U.S.-Russian Space Crew on Its Way to International Space Station

A three-man crew consisting of two NASA astronauts and a Russian cosmonaut are on their way to the International Space Station (ISS), Space.com reported.

A Russian Soyuz spacecraft launched from Baikonur Cosmodrome in Kazakhstan on Wednesday has taken Americans Drew Feustel and Ricky Arnold and Russian Oleg Artemyev to the station. The craft was carried skyward by a Soyuz rocket, which lifted off at 1:44 p.m. EDT (17:44 GMT).

Feustel, Arnold and Artemyev are scheduled to arrive at the orbiting lab Friday afternoon. When they get there, the trio will boost the station’s population to its full complement of six crew members. At the moment, the ISS is occupied by cosmonaut Anton Shkaplerov, commander of the current Expedition 55; NASA astronaut Scott Tingle; and Norishige Kanai of the Japan Aerospace Exploration Agency.

Feustel, Arnold and Artemyev are all veteran space fliers. Arnold flew on the STS-119 mission of the space shuttle Discovery in 2009, and Feustel has two shuttle jaunts under his belt, including STS-125, the final Hubble Space Telescope servicing mission. That flight lifted off in May 2009, aboard the orbiter Atlantis.

Artemyev has been to the ISS once before, spending 5.5 months aboard the orbiting lab in 2014 as a member of expeditions 39 and 40.

The space station’s program has been one of the rare examples of U.S.-Russia cooperation which appears mostly untouched by politics and the rivalry between the two countries in recent years.

However, this changed when the Russian Soyuz became the only astronaut ride available to and from the ISS since the space U.S. shuttle fleet was grounded in 2011.

In what some have seen as a gesture of frustration over the situation, U.S. President Donald Trump’s administration in January prepared to end U.S. support for the International Space Station by 2025, with an option to hand it over to a public company, according to The Verge.

Congressional officials have slammed the reports, saying that the move would harm U.S. public and private interests in space.
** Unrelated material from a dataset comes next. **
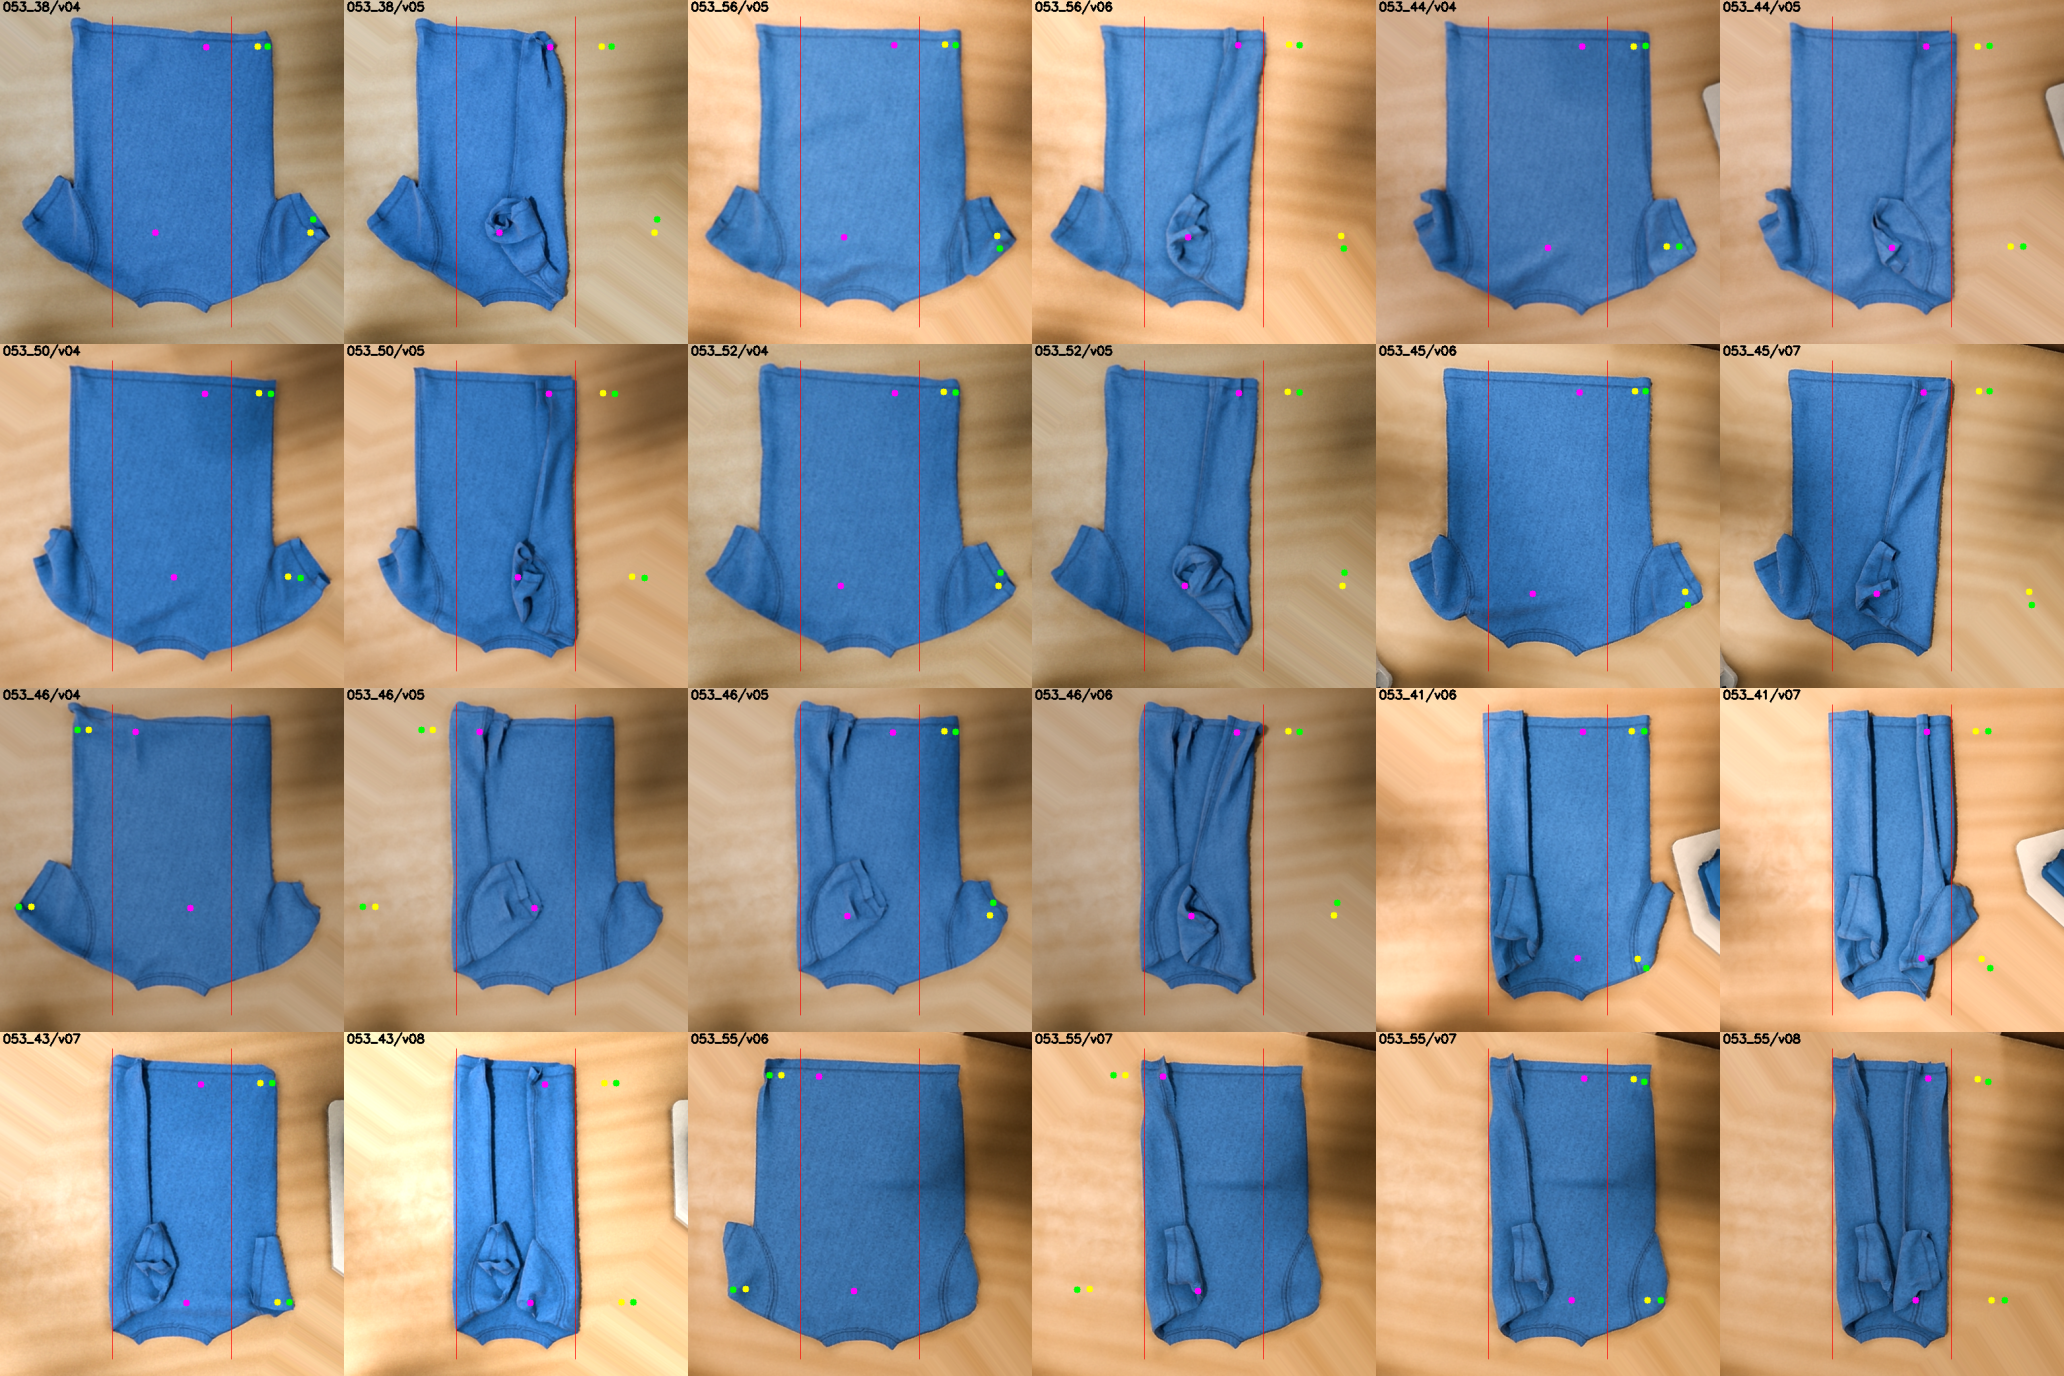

However, this plan essentially follows what many expect for the future of the station: that commercial interests will eventually take over responsibility for the outpost as NASA refocuses on missions to the Moon and to Mars.

Congress has recently discussed the options for extending the ISS’s funding beyond 2024. The United States’ ability to send astronauts to Mars in the mid-2030s depends in part on cutting back or ending government funding for the International Space Station (ISS) after 2024, the head of a congressional subcommittee that oversees NASA said Wednesday.

“We ought to be aware that remaining on the ISS [after 2024] will come at a cost,” U.S. Representative Brian Babin, a Texas Republican who chairs the House Science and Technology’s Subcommittee on Space, said during a hearing.